Terry Gilliam says 'Monty Python' is finished due to Terry Jones' dementia.
The 78-year-old director - who formed the comedy troupe with Jones, John Cleese, Michael Palin, Eric Idle and the late Graham Chapman - says that 'Monty Python' is "dead" and the remaining members have no plans to revive it.
He told Radio Times magazine: "It's dead, I think. There are only four of us who can actually function. It depresses me so much because he's not there. It's just very sad."
Jones was diagnosed with Primary Progressive Aphasia, a form of frontotemporal dementia (FTD) that impairs the sufferer's ability to speak and communicate, in 2015 and Palin admitted it is difficult to see his friend suffering.
He said: "He's still around, he's not disappeared, quite apart from the wonderful work that he left behind, the work he's done. There's still a bit of Terry there, the sparkle in the eye. He can't communicate, that's the problem, which is so ironic for someone who loved words and debate and jokes and opinions and ideas.
"There's enough of Terry there to make me feel grateful that I can still go and see him."
The surviving members of Monty Python reunited for 10 live shows at The O2 arena in London in 2014, and it was then that the rest of the group could see Jones was having problems performing.
Jones' family - including his partner Anna Soderstrom - went public with his condition in September 2016 to raise awareness of FTD, which, unlike Alzheimer's disease, does not result in a loss of reasoning.
However, decision-making and speech are affected and sufferers often seem less caring.

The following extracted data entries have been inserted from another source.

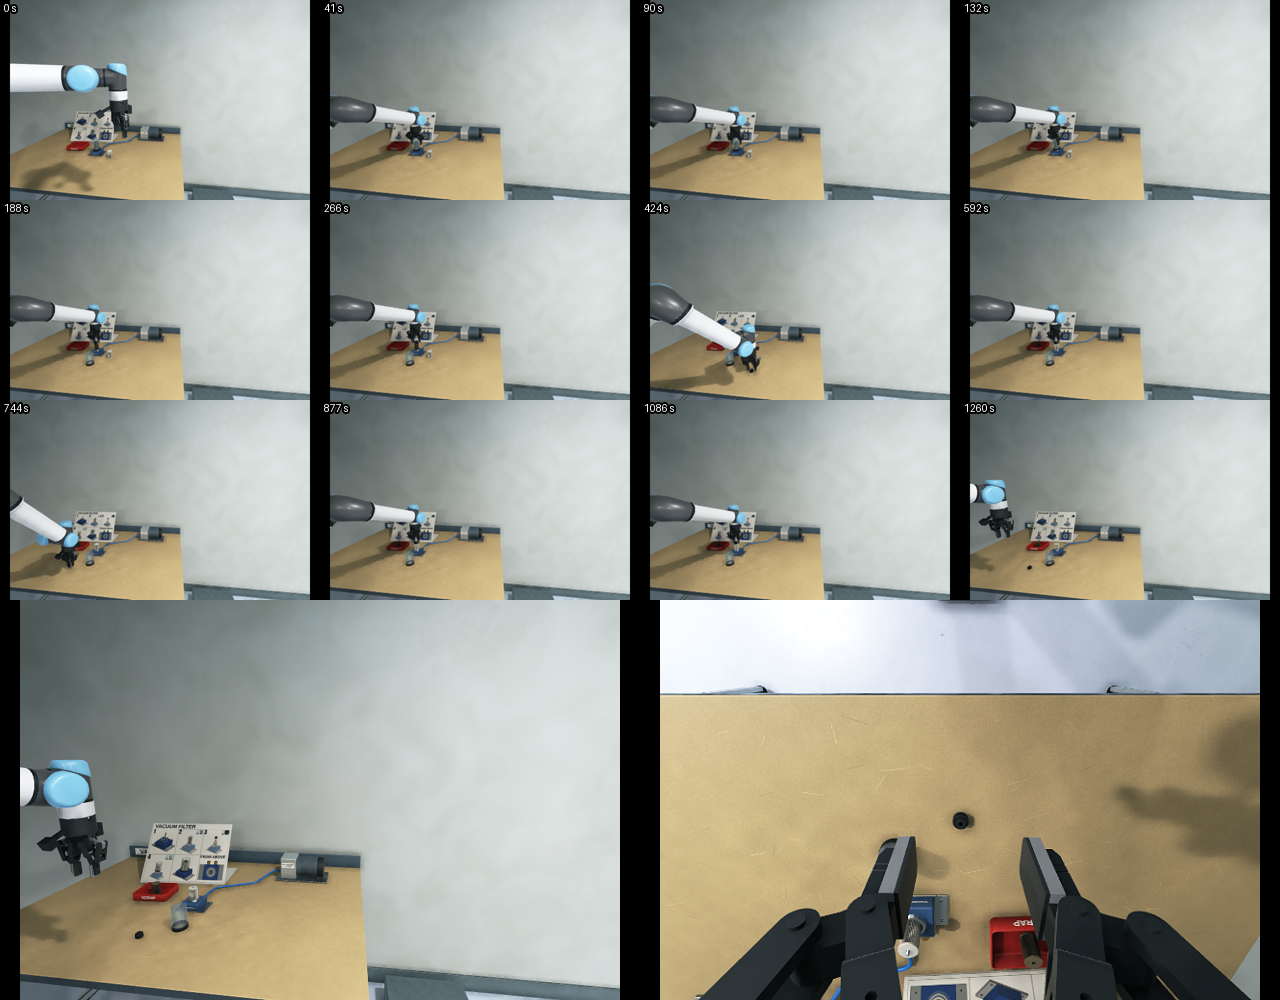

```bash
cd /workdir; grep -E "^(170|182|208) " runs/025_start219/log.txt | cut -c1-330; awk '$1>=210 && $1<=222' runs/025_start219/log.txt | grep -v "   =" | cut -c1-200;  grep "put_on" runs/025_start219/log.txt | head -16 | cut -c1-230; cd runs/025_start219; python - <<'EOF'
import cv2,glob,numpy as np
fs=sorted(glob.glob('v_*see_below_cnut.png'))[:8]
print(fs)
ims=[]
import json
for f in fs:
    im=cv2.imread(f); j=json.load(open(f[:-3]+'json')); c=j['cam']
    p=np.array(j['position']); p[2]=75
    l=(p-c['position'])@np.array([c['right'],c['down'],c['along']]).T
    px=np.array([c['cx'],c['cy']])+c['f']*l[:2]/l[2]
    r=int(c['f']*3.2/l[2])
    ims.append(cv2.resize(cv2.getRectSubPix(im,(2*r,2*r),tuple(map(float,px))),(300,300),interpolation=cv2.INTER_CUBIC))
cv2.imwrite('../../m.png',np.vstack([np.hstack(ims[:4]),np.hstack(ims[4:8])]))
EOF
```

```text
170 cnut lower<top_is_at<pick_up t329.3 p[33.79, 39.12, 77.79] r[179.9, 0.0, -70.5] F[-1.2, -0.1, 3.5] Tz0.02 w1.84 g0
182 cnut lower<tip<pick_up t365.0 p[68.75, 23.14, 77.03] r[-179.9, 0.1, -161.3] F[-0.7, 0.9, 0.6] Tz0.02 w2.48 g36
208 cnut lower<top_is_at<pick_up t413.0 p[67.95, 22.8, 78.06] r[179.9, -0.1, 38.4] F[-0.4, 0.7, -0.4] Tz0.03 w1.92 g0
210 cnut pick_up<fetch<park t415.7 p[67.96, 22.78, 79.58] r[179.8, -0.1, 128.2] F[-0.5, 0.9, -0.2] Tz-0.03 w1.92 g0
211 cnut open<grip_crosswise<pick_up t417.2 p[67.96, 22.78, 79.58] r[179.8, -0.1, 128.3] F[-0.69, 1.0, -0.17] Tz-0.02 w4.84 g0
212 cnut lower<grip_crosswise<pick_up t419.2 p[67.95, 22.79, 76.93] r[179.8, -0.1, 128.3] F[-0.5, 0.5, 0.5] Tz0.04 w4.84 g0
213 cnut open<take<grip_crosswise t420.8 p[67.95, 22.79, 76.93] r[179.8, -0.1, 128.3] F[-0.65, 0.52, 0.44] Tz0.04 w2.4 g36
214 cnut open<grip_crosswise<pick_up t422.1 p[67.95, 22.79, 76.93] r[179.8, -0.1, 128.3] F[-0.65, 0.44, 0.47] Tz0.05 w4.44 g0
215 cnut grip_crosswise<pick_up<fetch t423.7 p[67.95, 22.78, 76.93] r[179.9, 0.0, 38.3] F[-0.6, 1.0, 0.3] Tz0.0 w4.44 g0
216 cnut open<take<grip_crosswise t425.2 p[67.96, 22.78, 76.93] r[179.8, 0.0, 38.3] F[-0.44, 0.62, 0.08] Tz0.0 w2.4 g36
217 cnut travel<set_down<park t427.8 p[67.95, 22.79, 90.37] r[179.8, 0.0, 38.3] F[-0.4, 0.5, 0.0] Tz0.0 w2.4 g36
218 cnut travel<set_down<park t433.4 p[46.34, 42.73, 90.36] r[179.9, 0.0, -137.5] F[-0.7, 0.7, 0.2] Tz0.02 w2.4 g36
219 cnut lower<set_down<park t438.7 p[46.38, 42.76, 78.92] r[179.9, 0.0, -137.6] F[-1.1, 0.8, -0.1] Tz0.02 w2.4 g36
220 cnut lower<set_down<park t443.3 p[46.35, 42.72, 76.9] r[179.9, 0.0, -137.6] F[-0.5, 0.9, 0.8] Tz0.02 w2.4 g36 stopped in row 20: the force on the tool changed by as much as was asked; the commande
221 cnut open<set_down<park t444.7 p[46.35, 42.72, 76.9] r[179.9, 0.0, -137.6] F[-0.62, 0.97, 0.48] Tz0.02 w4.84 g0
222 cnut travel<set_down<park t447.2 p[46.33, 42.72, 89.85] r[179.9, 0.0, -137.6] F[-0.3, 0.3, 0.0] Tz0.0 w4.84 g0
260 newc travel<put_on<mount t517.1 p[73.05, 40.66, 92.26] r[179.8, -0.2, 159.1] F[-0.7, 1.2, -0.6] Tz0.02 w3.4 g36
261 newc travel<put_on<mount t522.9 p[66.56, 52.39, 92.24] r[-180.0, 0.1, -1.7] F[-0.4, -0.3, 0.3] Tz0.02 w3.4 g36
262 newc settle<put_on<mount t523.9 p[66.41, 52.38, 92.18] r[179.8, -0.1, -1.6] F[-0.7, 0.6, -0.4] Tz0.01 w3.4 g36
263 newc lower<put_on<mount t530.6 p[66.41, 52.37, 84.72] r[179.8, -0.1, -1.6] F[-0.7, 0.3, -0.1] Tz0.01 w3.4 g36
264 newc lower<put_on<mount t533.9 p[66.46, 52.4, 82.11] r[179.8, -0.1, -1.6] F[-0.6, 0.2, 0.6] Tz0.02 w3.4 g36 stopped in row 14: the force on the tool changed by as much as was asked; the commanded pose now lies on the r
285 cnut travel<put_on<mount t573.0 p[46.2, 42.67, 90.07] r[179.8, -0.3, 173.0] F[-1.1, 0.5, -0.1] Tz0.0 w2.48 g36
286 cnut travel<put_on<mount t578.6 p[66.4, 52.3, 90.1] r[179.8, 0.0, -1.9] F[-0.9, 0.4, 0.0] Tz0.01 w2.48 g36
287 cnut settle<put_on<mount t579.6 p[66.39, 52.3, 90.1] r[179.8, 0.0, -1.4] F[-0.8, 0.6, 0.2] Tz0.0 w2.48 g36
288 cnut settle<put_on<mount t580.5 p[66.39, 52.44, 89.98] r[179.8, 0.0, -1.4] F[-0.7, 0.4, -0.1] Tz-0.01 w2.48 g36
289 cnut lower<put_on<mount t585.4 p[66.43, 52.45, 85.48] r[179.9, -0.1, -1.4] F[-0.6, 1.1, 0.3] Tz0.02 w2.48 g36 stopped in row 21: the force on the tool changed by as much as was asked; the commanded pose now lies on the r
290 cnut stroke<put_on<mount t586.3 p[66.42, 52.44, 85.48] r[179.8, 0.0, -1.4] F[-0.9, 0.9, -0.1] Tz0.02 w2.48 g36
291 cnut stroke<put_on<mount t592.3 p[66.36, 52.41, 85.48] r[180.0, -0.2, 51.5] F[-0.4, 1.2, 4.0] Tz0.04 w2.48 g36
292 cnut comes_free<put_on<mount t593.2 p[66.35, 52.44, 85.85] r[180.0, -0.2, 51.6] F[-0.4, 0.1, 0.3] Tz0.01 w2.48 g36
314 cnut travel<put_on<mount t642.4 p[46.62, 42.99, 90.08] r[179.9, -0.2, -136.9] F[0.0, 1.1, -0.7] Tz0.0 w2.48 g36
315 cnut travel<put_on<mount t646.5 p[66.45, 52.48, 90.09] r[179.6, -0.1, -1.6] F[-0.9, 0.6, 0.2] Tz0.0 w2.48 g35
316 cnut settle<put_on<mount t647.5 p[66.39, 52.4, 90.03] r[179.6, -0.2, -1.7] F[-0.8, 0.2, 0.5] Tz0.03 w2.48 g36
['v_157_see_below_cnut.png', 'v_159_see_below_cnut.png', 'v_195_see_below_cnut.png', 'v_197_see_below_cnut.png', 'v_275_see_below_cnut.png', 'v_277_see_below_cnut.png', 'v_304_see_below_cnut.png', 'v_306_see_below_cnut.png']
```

Meanwhile, Gilliam hit out at Cleese, insisted he disagrees with his political beliefs including backing Brexit and his claim that London "is not really an English city any more".
He said: "I'm the instinctive, monosyllabic American and he's the tall, very suave one. I love John enormously but I just disagree with the way he perceives the world.
"John has never changed, he's just got fat, that's all."